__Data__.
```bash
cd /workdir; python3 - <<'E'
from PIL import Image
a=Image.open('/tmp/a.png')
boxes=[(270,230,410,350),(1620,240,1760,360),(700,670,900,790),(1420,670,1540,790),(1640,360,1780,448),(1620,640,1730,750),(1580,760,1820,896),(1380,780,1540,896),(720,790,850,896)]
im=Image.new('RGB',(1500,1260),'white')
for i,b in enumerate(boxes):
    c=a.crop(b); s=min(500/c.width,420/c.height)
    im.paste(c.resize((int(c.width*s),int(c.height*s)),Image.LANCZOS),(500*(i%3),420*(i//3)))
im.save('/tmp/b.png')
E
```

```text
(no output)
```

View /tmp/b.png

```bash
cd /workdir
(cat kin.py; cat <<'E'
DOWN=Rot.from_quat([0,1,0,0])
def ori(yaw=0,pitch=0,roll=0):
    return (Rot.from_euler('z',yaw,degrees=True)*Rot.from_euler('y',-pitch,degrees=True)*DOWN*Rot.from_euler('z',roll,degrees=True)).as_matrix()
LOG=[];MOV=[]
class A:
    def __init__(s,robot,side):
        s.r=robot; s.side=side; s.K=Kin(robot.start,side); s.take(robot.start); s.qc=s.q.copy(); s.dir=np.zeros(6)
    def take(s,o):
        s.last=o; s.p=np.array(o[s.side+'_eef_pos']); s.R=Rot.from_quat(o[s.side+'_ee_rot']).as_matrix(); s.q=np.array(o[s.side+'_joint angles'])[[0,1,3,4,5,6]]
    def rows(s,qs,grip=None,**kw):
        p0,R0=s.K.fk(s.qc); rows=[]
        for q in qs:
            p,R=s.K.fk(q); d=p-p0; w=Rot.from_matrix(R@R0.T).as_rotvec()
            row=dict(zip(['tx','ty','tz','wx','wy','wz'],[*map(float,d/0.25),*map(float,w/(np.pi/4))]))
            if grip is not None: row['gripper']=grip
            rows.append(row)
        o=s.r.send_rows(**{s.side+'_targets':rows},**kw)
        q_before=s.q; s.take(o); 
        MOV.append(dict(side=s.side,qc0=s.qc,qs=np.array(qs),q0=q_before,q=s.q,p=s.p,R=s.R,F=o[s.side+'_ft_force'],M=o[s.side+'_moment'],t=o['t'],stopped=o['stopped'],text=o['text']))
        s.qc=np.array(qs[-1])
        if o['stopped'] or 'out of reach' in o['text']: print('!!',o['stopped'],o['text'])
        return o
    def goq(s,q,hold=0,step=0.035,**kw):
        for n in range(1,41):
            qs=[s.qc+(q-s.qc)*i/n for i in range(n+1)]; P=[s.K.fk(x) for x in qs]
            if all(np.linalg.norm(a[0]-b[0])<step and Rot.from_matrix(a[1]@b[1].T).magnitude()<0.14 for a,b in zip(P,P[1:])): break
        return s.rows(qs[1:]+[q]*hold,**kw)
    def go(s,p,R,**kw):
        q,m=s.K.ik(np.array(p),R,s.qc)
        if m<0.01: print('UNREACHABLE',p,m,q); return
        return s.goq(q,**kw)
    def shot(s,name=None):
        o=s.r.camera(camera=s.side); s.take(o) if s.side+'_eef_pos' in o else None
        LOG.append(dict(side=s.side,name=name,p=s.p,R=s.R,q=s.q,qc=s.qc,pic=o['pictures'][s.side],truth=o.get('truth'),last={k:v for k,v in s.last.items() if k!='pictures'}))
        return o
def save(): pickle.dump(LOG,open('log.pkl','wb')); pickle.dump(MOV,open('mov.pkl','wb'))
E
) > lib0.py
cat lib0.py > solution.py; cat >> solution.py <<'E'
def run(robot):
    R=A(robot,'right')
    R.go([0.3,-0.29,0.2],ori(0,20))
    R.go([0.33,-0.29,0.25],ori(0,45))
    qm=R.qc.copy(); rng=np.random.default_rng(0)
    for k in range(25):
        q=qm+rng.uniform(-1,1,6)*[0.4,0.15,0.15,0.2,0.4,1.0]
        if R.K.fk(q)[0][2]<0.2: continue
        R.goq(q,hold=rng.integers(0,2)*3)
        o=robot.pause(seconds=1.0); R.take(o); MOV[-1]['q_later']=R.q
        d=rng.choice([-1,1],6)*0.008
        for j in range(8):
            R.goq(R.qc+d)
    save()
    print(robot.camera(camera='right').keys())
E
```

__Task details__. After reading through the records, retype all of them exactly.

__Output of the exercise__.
```bash
cd /workdir; python3 - <<'E'
from PIL import Image
a=Image.open('/tmp/a.png')
boxes=[(270,230,410,350),(1620,240,1760,360),(700,670,900,790),(1420,670,1540,790),(1640,360,1780,448),(1620,640,1730,750),(1580,760,1820,896),(1380,780,1540,896),(720,790,850,896)]
im=Image.new('RGB',(1500,1260),'white')
for i,b in enumerate(boxes):
    c=a.crop(b); s=min(500/c.width,420/c.height)
    im.paste(c.resize((int(c.width*s),int(c.height*s)),Image.LANCZOS),(500*(i%3),420*(i//3)))
im.save('/tmp/b.png')
E
```

```text
(no output)
```

View /tmp/b.png

```bash
cd /workdir
(cat kin.py; cat <<'E'
DOWN=Rot.from_quat([0,1,0,0])
def ori(yaw=0,pitch=0,roll=0):
    return (Rot.from_euler('z',yaw,degrees=True)*Rot.from_euler('y',-pitch,degrees=True)*DOWN*Rot.from_euler('z',roll,degrees=True)).as_matrix()
LOG=[];MOV=[]
class A:
    def __init__(s,robot,side):
        s.r=robot; s.side=side; s.K=Kin(robot.start,side); s.take(robot.start); s.qc=s.q.copy(); s.dir=np.zeros(6)
    def take(s,o):
        s.last=o; s.p=np.array(o[s.side+'_eef_pos']); s.R=Rot.from_quat(o[s.side+'_ee_rot']).as_matrix(); s.q=np.array(o[s.side+'_joint angles'])[[0,1,3,4,5,6]]
    def rows(s,qs,grip=None,**kw):
        p0,R0=s.K.fk(s.qc); rows=[]
        for q in qs:
            p,R=s.K.fk(q); d=p-p0; w=Rot.from_matrix(R@R0.T).as_rotvec()
            row=dict(zip(['tx','ty','tz','wx','wy','wz'],[*map(float,d/0.25),*map(float,w/(np.pi/4))]))
            if grip is not None: row['gripper']=grip
            rows.append(row)
        o=s.r.send_rows(**{s.side+'_targets':rows},**kw)
        q_before=s.q; s.take(o); 
        MOV.append(dict(side=s.side,qc0=s.qc,qs=np.array(qs),q0=q_before,q=s.q,p=s.p,R=s.R,F=o[s.side+'_ft_force'],M=o[s.side+'_moment'],t=o['t'],stopped=o['stopped'],text=o['text']))
        s.qc=np.array(qs[-1])
        if o['stopped'] or 'out of reach' in o['text']: print('!!',o['stopped'],o['text'])
        return o
    def goq(s,q,hold=0,step=0.035,**kw):
        for n in range(1,41):
            qs=[s.qc+(q-s.qc)*i/n for i in range(n+1)]; P=[s.K.fk(x) for x in qs]
            if all(np.linalg.norm(a[0]-b[0])<step and Rot.from_matrix(a[1]@b[1].T).magnitude()<0.14 for a,b in zip(P,P[1:])): break
        return s.rows(qs[1:]+[q]*hold,**kw)
    def go(s,p,R,**kw):
        q,m=s.K.ik(np.array(p),R,s.qc)
        if m<0.01: print('UNREACHABLE',p,m,q); return
        return s.goq(q,**kw)
    def shot(s,name=None):
        o=s.r.camera(camera=s.side); s.take(o) if s.side+'_eef_pos' in o else None
        LOG.append(dict(side=s.side,name=name,p=s.p,R=s.R,q=s.q,qc=s.qc,pic=o['pictures'][s.side],truth=o.get('truth'),last={k:v for k,v in s.last.items() if k!='pictures'}))
        return o
def save(): pickle.dump(LOG,open('log.pkl','wb')); pickle.dump(MOV,open('mov.pkl','wb'))
E
) > lib0.py
cat lib0.py > solution.py; cat >> solution.py <<'E'
def run(robot):
    R=A(robot,'right')
    R.go([0.3,-0.29,0.2],ori(0,20))
    R.go([0.33,-0.29,0.25],ori(0,45))
    qm=R.qc.copy(); rng=np.random.default_rng(0)
    for k in range(25):
        q=qm+rng.uniform(-1,1,6)*[0.4,0.15,0.15,0.2,0.4,1.0]
        if R.K.fk(q)[0][2]<0.2: continue
        R.goq(q,hold=rng.integers(0,2)*3)
        o=robot.pause(seconds=1.0); R.take(o); MOV[-1]['q_later']=R.q
        d=rng.choice([-1,1],6)*0.008
        for j in range(8):
            R.goq(R.qc+d)
    save()
    print(robot.camera(camera='right').keys())
E
```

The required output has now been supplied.